Although HveA crystallizes as a monomer bound to gD (8), gel filtration analyses have suggested that a dimer of HveA binds to a monomer of gD (47). HveA mutants that dimerize but do not permit HSV entry, such as HveA-Y23A, could be used to examine whether HveA oligomerization plays a role in entry. If so, HveA-Y23A may dominantly interfere with the function of wild-type HveA during HSV entry. Such studies are anticipated as a follow-up to this initial report.

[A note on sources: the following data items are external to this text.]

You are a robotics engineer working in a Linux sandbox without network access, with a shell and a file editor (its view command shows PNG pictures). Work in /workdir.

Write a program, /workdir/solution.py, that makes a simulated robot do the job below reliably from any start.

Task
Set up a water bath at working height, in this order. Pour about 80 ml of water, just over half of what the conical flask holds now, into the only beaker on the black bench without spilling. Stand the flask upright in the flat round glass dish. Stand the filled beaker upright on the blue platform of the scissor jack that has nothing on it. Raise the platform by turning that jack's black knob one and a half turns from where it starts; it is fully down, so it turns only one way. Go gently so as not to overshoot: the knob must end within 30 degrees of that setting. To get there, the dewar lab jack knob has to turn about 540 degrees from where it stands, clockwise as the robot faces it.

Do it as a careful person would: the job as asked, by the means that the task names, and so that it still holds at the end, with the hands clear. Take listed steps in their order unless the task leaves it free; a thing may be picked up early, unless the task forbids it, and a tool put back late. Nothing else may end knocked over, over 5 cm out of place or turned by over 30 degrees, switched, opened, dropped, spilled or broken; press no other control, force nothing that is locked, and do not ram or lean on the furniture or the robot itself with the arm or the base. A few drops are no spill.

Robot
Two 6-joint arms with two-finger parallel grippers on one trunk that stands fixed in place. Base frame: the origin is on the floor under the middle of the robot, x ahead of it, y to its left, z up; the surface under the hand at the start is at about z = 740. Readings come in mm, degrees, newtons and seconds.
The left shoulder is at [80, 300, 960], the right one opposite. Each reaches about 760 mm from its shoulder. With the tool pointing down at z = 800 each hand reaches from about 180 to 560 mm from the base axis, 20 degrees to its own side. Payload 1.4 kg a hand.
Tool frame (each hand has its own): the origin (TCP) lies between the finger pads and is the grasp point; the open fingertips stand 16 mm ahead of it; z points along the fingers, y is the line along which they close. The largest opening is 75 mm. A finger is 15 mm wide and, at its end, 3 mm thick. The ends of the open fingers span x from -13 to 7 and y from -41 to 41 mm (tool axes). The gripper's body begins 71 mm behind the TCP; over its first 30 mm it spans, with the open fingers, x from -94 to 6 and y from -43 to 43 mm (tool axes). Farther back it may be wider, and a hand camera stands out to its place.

In summary, we have determined the contribution of specific HveA residues within the gD binding site to HveA function as a gD and HSV entry receptor. HveA-Y23 plays a key role in gD binding and HSV entry due to a large number of interactions with gD. An intermolecular β-sheet formed between gD and HveA residues 35 to 37 also contributes to binding. Our results suggest that the functional gD binding site lies primarily within HveA CRD1. Most of the other HveA contact residues contribute collectively rather than individually to the interaction between HveA and gD. The binding hot spot containing HveA-Y23 may be a good target for the design of an inhibitor of gD-HveA complex formation. Similar mutagenesis studies to examine the properties of gD contact residues are currently under way.